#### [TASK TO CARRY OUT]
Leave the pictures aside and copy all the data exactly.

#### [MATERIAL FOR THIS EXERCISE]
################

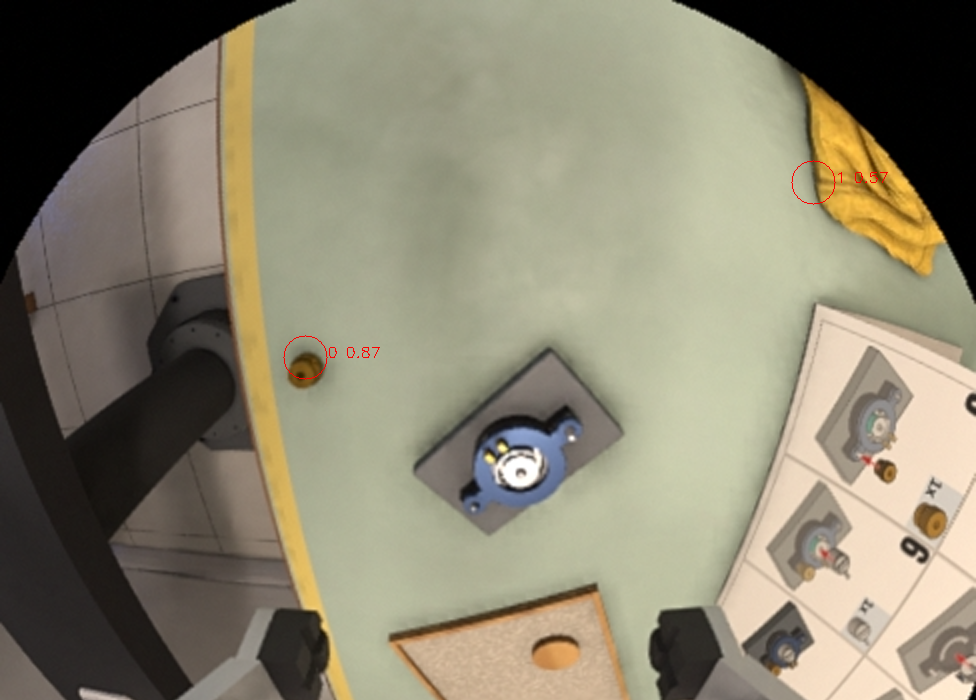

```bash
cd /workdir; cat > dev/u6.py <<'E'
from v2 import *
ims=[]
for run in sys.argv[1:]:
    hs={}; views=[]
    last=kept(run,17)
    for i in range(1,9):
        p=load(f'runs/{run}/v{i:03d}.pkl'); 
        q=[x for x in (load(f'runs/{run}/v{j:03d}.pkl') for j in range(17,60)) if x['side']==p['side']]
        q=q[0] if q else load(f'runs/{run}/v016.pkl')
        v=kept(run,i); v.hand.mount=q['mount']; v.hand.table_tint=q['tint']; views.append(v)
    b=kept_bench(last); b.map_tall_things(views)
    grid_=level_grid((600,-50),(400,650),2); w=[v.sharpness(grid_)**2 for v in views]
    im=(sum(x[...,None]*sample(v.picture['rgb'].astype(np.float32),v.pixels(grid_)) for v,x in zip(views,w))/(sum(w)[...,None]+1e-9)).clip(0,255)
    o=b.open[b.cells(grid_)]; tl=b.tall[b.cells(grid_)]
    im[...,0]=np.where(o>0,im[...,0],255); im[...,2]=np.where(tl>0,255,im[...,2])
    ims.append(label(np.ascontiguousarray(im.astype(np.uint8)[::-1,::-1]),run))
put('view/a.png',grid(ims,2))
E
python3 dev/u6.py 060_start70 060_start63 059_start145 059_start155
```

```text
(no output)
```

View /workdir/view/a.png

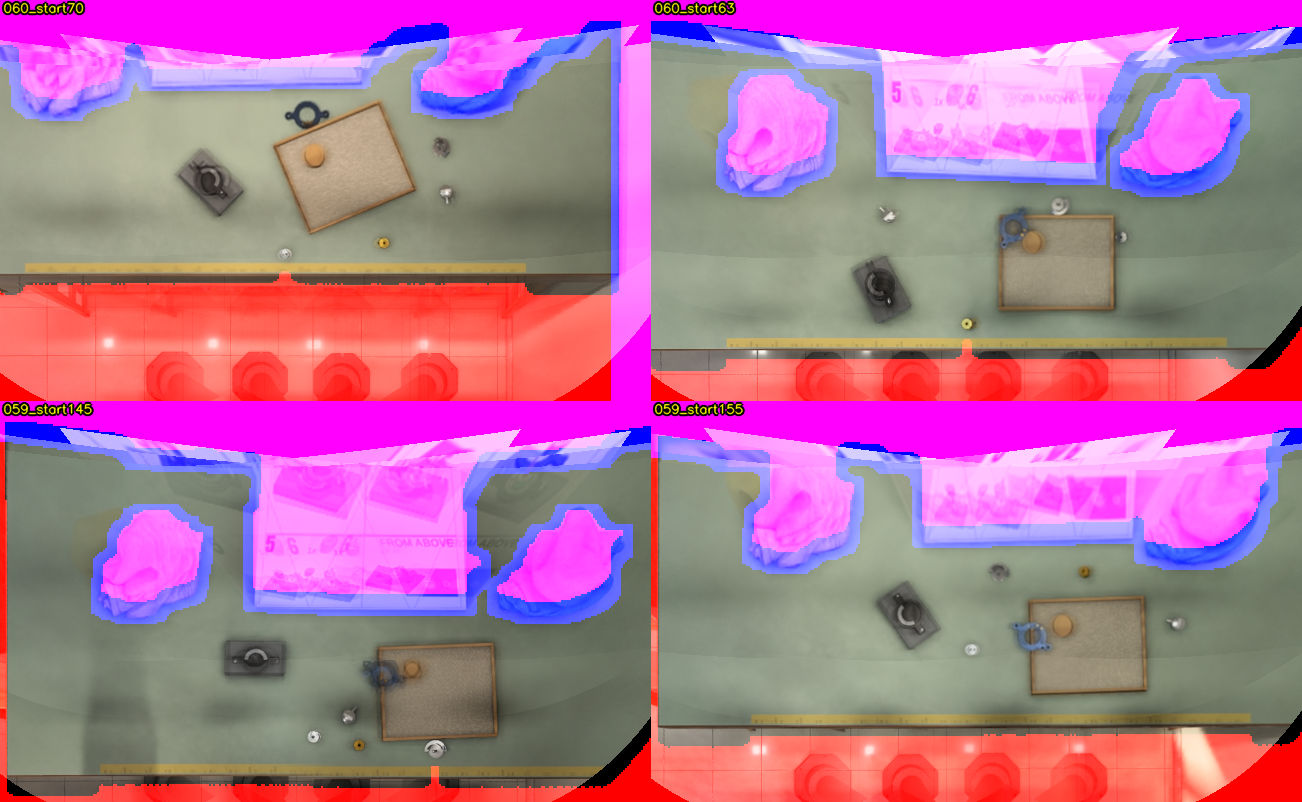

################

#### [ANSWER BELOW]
```bash
cd /workdir; cat > dev/u6.py <<'E'
from v2 import *
ims=[]
for run in sys.argv[1:]:
    hs={}; views=[]
    last=kept(run,17)
    for i in range(1,9):
        p=load(f'runs/{run}/v{i:03d}.pkl'); 
        q=[x for x in (load(f'runs/{run}/v{j:03d}.pkl') for j in range(17,60)) if x['side']==p['side']]
        q=q[0] if q else load(f'runs/{run}/v016.pkl')
        v=kept(run,i); v.hand.mount=q['mount']; v.hand.table_tint=q['tint']; views.append(v)
    b=kept_bench(last); b.map_tall_things(views)
    grid_=level_grid((600,-50),(400,650),2); w=[v.sharpness(grid_)**2 for v in views]
    im=(sum(x[...,None]*sample(v.picture['rgb'].astype(np.float32),v.pixels(grid_)) for v,x in zip(views,w))/(sum(w)[...,None]+1e-9)).clip(0,255)
    o=b.open[b.cells(grid_)]; tl=b.tall[b.cells(grid_)]
    im[...,0]=np.where(o>0,im[...,0],255); im[...,2]=np.where(tl>0,255,im[...,2])
    ims.append(label(np.ascontiguousarray(im.astype(np.uint8)[::-1,::-1]),run))
put('view/a.png',grid(ims,2))
E
python3 dev/u6.py 060_start70 060_start63 059_start145 059_start155
```

```text
(no output)
```

View /workdir/view/a.png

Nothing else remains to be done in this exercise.